Thriving businesses don’t ignore this compact of “pay in return for time”, but they also look to treat their people well, not just with “perks”, but by listening to them, encouraging ideas and innovations from anywhere and everywhere, and seeing where they are inspired. A good company can simply pay their people just enough that they come to work and don’t quit to go elsewhere. A great company is more collaborative, they are in a relationship with their people, not simply in a transaction with them.

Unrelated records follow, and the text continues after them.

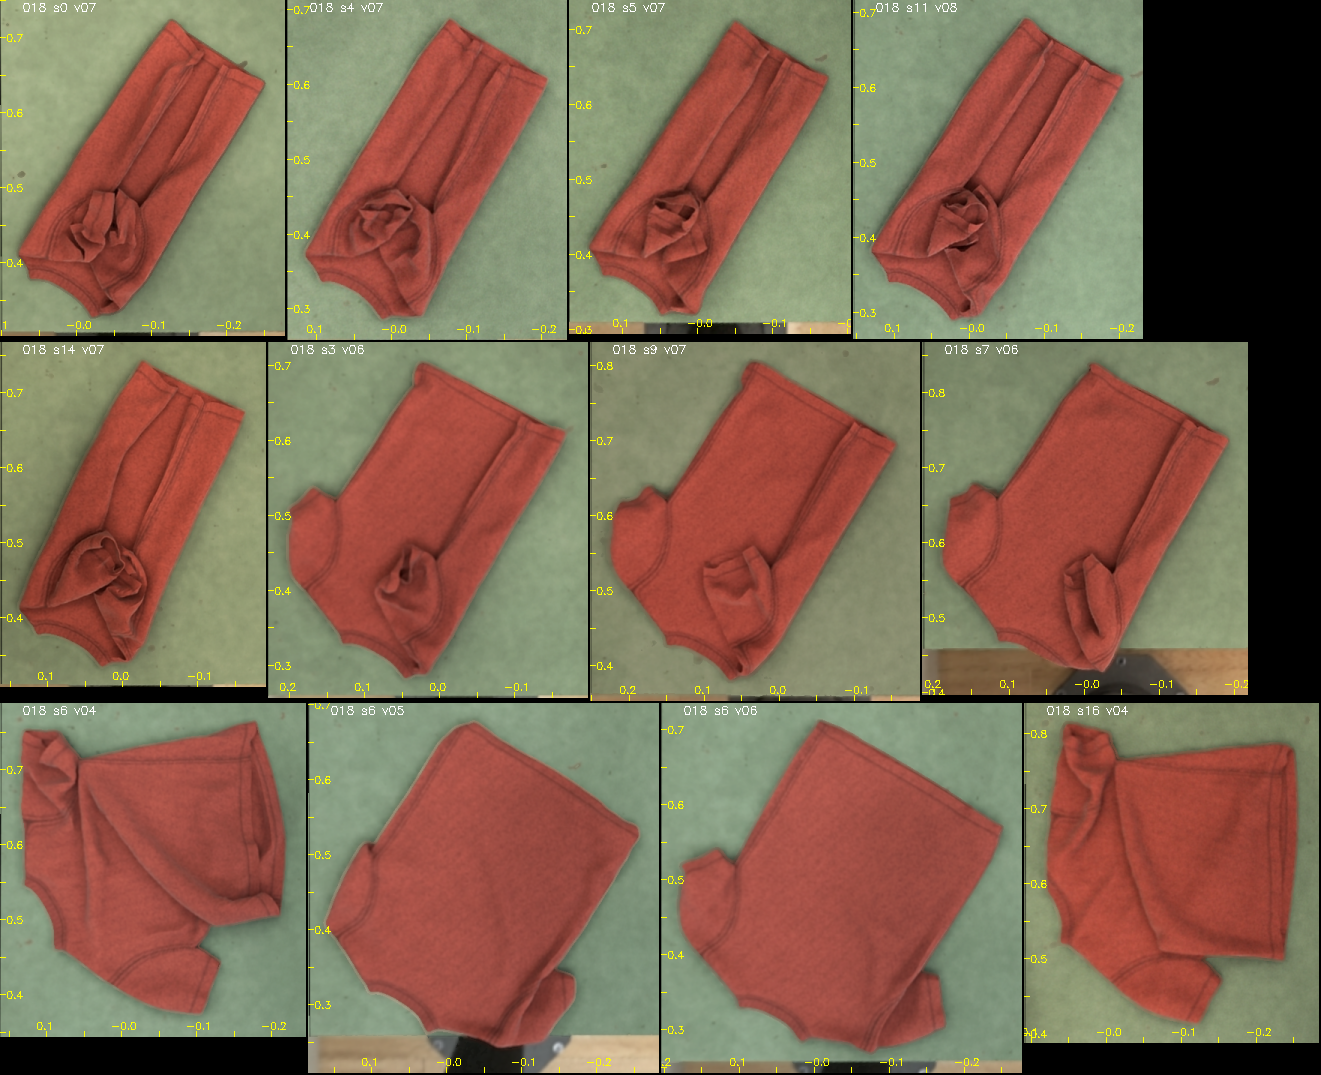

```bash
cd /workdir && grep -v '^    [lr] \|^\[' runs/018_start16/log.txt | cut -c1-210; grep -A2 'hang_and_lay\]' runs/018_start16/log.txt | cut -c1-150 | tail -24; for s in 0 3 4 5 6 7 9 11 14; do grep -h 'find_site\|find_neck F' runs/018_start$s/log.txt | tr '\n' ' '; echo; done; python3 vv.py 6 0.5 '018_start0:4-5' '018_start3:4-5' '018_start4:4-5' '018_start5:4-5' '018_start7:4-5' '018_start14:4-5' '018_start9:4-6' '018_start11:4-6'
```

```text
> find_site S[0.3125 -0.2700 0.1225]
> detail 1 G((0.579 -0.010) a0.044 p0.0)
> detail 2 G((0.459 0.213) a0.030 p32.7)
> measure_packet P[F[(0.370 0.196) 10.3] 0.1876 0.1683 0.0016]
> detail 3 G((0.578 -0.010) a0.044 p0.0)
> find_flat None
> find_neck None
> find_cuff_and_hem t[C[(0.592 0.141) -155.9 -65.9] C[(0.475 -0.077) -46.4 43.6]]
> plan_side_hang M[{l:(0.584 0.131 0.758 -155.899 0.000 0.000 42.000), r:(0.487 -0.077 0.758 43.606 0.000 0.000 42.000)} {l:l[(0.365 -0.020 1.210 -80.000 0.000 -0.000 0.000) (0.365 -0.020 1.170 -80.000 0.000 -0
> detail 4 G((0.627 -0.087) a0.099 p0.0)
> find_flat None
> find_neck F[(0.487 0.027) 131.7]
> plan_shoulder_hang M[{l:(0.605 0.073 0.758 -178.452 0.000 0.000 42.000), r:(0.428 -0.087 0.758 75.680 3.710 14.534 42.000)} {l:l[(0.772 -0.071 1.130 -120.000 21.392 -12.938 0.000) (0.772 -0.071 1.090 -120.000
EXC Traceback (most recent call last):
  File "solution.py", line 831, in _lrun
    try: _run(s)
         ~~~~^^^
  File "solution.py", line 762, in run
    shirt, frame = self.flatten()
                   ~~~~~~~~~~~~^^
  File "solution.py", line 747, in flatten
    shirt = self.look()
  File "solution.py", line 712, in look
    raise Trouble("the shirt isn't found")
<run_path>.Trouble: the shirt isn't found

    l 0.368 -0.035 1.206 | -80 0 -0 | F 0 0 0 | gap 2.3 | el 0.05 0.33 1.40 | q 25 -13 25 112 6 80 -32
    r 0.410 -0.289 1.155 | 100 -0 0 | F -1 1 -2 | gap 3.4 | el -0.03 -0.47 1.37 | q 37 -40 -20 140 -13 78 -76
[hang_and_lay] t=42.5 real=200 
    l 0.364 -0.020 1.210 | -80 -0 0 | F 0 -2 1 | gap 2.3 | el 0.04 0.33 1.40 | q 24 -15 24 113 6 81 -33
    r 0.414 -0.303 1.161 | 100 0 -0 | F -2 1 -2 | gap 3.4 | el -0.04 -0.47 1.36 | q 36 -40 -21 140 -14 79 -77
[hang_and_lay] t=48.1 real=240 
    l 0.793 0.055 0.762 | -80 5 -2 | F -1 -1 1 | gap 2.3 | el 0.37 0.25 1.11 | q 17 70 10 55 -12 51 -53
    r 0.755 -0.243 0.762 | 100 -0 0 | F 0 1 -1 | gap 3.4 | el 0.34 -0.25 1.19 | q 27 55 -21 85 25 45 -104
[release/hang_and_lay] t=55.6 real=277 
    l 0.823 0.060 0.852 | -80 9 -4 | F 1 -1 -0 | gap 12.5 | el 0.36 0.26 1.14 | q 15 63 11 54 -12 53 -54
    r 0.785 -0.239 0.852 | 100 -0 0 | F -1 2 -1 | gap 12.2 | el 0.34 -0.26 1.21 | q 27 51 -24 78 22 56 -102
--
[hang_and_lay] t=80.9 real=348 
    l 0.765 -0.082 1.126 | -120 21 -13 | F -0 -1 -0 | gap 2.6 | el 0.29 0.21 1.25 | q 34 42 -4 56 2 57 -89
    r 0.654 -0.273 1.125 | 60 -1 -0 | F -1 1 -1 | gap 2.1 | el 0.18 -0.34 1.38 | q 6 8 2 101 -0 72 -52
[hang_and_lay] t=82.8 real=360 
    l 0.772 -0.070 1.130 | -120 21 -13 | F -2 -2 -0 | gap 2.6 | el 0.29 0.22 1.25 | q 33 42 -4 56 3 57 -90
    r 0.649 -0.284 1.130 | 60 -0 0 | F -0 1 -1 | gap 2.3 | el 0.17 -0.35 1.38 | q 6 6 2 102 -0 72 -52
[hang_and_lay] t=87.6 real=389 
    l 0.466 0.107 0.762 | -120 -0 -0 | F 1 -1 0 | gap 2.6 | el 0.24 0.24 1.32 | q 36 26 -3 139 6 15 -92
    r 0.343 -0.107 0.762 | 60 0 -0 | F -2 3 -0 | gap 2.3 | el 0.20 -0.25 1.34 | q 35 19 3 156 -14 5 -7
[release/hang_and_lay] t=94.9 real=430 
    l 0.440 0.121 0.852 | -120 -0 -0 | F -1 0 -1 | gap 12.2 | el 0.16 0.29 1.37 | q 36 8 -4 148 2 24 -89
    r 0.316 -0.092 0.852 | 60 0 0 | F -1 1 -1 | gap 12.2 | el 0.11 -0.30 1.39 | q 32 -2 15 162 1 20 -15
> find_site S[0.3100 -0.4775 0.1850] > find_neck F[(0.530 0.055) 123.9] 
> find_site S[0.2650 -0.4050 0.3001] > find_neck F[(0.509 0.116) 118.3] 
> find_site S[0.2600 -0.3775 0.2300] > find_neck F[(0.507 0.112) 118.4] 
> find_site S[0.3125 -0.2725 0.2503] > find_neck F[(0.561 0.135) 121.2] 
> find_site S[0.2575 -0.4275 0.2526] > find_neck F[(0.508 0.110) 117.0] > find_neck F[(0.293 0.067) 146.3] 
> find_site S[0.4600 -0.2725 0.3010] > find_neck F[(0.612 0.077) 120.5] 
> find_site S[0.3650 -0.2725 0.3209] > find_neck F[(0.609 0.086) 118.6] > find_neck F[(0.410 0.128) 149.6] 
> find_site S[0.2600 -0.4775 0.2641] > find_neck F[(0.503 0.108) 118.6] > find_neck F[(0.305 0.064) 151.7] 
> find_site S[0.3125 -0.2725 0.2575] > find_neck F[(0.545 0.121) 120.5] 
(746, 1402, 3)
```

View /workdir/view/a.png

When people feel they are in a relationship rather than a transaction, they don’t feel as much that they are sacrificing anymore, aren’t “giving up” what they value, they (at least to some degree, though not like a parent with their child, nothing is like that!) are “giving to” something, to a business, even to an idea, perhaps even to an ideal? When you hear some businesses are “like a cult”, then in a lot of cases their people work far more and with far more passion and enthusiasm than “I’m just in it for the paycheque”, so this is worth considering at all levels for leaders.

What drives us apart from money?

As Dan Pink notes in his thoughts on what drives us, (tl;dr Purpose, Mastery, Autonomy), we humans will give to projects, ideas, causes huge amounts of our time, energy and passion, as once we are paid to a sufficient level, money is not what truly motivates us. See the ten minutes RSA Animate video below, one of the greatest talks I have ever heard and one I have shared with thousands of people.

In his talk, Dan gives great examples from business and beyond of where people give and give and give some more when they find something they want to give to.

Those people aren’t sacrificing, they are giving to, not giving up. So, thoughts of this Dad to leaders everywhere, think about how you can shift the dynamic with your people more and more from “giving up” to “giving to”.